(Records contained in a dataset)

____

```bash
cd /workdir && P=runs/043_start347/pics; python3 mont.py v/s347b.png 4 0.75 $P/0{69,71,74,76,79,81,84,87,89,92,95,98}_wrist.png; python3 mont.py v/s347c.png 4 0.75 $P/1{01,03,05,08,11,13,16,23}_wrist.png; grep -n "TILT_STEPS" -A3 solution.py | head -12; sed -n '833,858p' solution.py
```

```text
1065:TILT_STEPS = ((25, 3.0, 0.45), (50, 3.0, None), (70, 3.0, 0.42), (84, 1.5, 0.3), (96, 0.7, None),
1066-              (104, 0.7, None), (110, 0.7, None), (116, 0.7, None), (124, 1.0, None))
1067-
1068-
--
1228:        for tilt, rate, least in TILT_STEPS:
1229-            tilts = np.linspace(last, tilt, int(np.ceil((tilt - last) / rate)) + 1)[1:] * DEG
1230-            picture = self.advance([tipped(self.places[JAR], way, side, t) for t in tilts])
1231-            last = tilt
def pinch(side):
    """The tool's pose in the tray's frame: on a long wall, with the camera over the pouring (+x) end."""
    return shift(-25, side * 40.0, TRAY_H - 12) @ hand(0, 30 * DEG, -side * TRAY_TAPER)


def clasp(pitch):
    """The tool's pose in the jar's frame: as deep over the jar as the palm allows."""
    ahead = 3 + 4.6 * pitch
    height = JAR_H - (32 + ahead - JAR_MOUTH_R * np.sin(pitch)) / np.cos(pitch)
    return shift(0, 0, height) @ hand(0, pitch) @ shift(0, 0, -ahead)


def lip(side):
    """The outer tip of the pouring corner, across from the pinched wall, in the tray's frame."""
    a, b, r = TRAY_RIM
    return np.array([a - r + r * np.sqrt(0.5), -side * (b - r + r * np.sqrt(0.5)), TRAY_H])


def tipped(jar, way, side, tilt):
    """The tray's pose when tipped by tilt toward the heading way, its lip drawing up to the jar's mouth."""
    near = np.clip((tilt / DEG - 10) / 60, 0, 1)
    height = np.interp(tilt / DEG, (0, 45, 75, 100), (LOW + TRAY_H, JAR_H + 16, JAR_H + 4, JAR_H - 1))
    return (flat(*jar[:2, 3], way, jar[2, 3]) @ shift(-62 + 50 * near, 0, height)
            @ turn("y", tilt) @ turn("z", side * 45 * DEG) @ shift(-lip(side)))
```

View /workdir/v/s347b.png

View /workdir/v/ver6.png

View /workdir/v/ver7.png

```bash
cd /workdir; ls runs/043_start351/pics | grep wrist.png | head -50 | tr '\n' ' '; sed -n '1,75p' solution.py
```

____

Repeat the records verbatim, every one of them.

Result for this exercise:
```bash
cd /workdir && P=runs/043_start347/pics; python3 mont.py v/s347b.png 4 0.75 $P/0{69,71,74,76,79,81,84,87,89,92,95,98}_wrist.png; python3 mont.py v/s347c.png 4 0.75 $P/1{01,03,05,08,11,13,16,23}_wrist.png; grep -n "TILT_STEPS" -A3 solution.py | head -12; sed -n '833,858p' solution.py
```

```text
1065:TILT_STEPS = ((25, 3.0, 0.45), (50, 3.0, None), (70, 3.0, 0.42), (84, 1.5, 0.3), (96, 0.7, None),
1066-              (104, 0.7, None), (110, 0.7, None), (116, 0.7, None), (124, 1.0, None))
1067-
1068-
--
1228:        for tilt, rate, least in TILT_STEPS:
1229-            tilts = np.linspace(last, tilt, int(np.ceil((tilt - last) / rate)) + 1)[1:] * DEG
1230-            picture = self.advance([tipped(self.places[JAR], way, side, t) for t in tilts])
1231-            last = tilt
def pinch(side):
    """The tool's pose in the tray's frame: on a long wall, with the camera over the pouring (+x) end."""
    return shift(-25, side * 40.0, TRAY_H - 12) @ hand(0, 30 * DEG, -side * TRAY_TAPER)


def clasp(pitch):
    """The tool's pose in the jar's frame: as deep over the jar as the palm allows."""
    ahead = 3 + 4.6 * pitch
    height = JAR_H - (32 + ahead - JAR_MOUTH_R * np.sin(pitch)) / np.cos(pitch)
    return shift(0, 0, height) @ hand(0, pitch) @ shift(0, 0, -ahead)


def lip(side):
    """The outer tip of the pouring corner, across from the pinched wall, in the tray's frame."""
    a, b, r = TRAY_RIM
    return np.array([a - r + r * np.sqrt(0.5), -side * (b - r + r * np.sqrt(0.5)), TRAY_H])


def tipped(jar, way, side, tilt):
    """The tray's pose when tipped by tilt toward the heading way, its lip drawing up to the jar's mouth."""
    near = np.clip((tilt / DEG - 10) / 60, 0, 1)
    height = np.interp(tilt / DEG, (0, 45, 75, 100), (LOW + TRAY_H, JAR_H + 16, JAR_H + 4, JAR_H - 1))
    return (flat(*jar[:2, 3], way, jar[2, 3]) @ shift(-62 + 50 * near, 0, height)
            @ turn("y", tilt) @ turn("z", side * 45 * DEG) @ shift(-lip(side)))
```

View /workdir/v/s347b.png

View /workdir/v/ver6.png

View /workdir/v/ver7.png

```bash
cd /workdir; ls runs/043_start351/pics | grep wrist.png | head -50 | tr '\n' ' '; sed -n '1,75p' solution.py
```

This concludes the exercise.